Dave Hill: Todos os professores, independentemente do nível de ensino em que estão colocados, podem trabalhar no sentido de quebrar as correntes da conformidade conservadora que a educação capitalista está a tentar impor, nomeadamente consciencializando as crianças e os jovens para diferentes passados, presentes e futuros que servem não os interesses de libertação humanos mas os interesses da economia capitalista.
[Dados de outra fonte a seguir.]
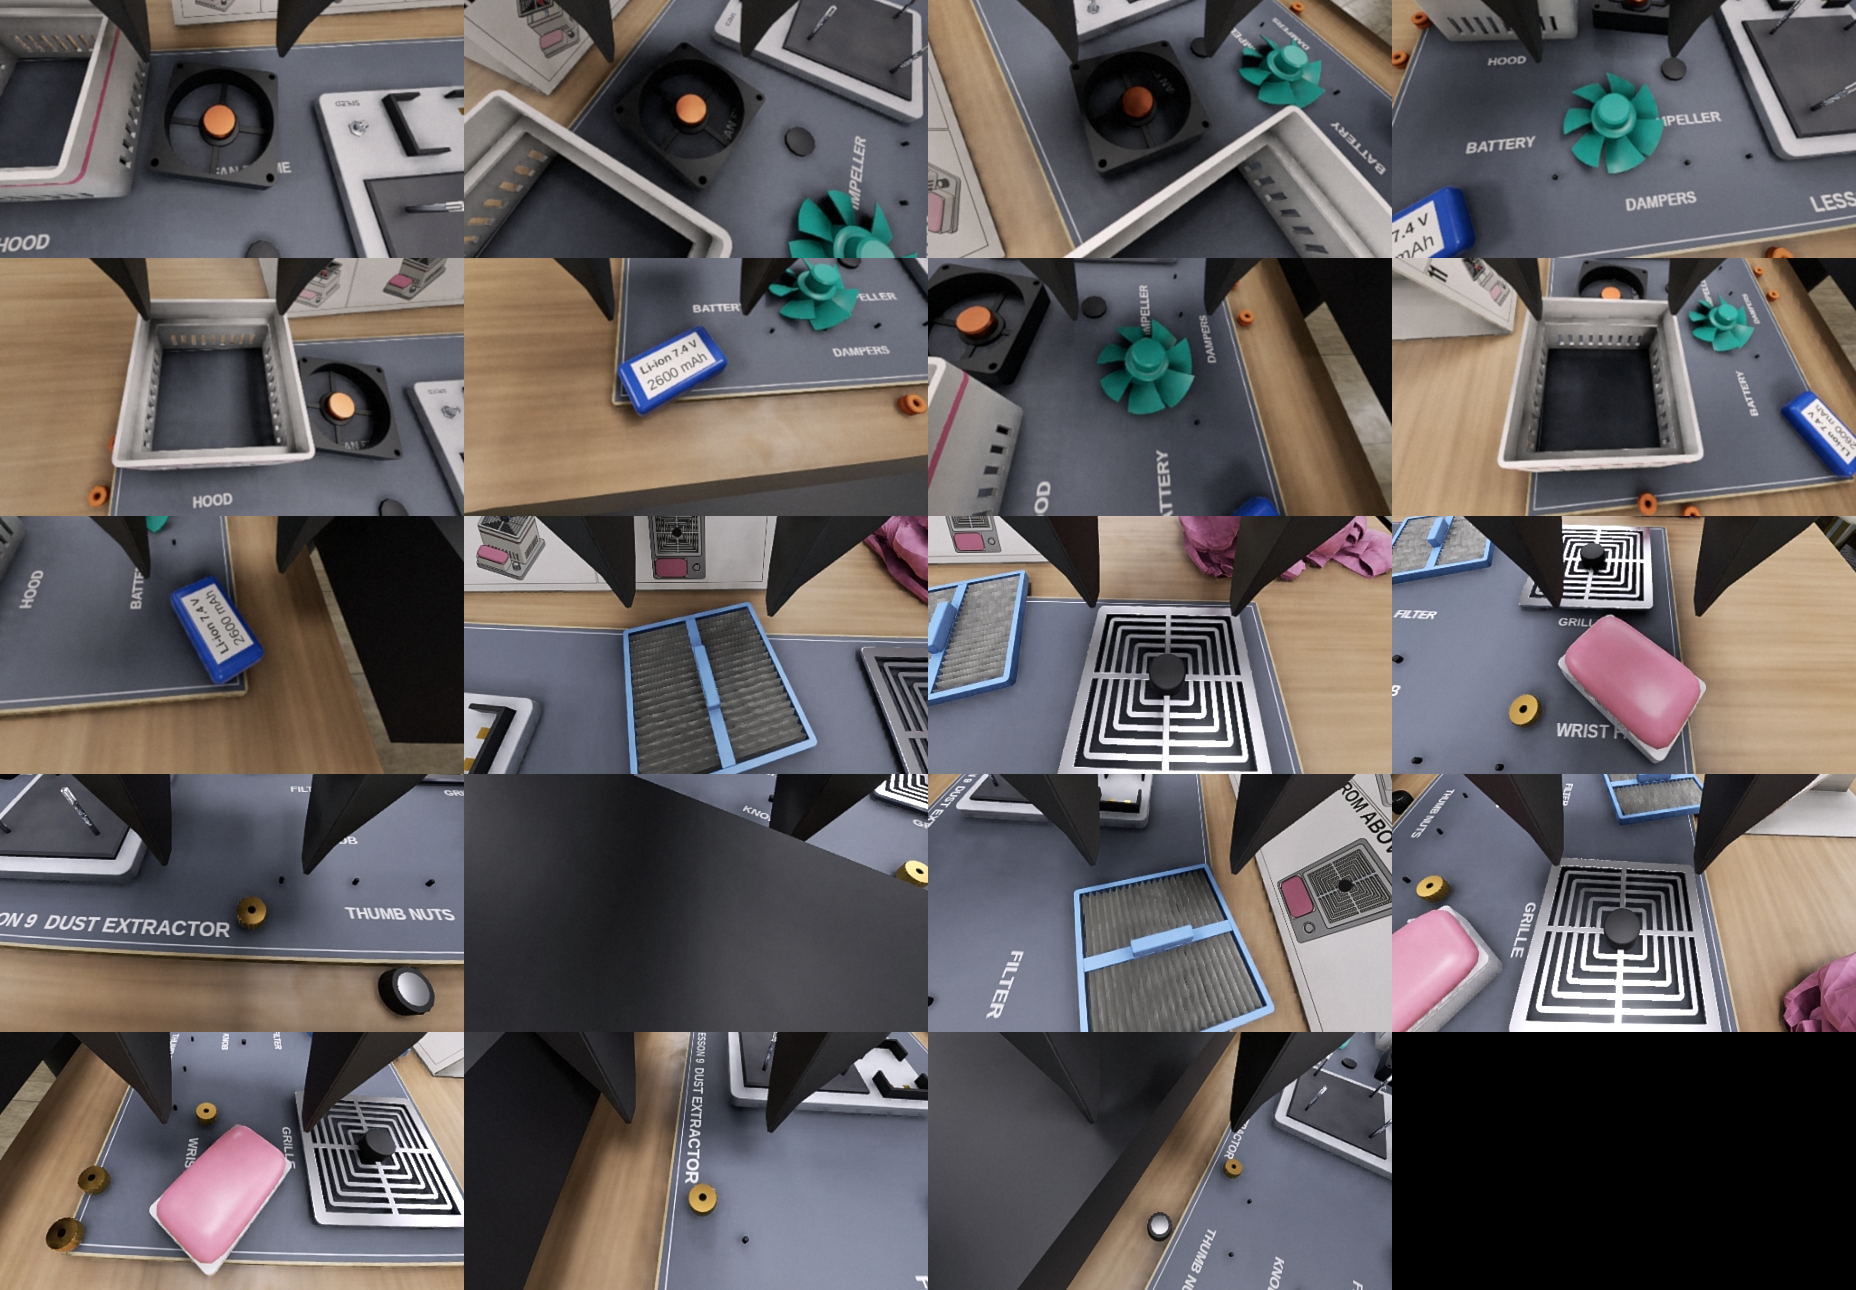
Mike Cole: Penso que a teoria marxista pode ajudar os professores a mostrar aos seus alunos que existem modos alternativos de conduzir os destinos do mundo, que houve tentativas de pô-los em prática em inúmeros países, que por diversas razões essas tentativas falharam, mas que é urgente pensar em novas alternativas ao capitalismo.
Mais concretamente, podemos olhar para o exemplo de outros países, dos quais assinalaria Cuba e Venezuela, vendo que tipo de sociedade o sistema educativo cubano produziu, por exemplo, e analisar de que forma ele difere da sociedade portuguesa. Ou a Venezuela, onde uma nova forma de gerir o mundo tem vindo a ser discutida, aquilo a que eles chamam, como já atrás referi, o "socialismo para o século XXI".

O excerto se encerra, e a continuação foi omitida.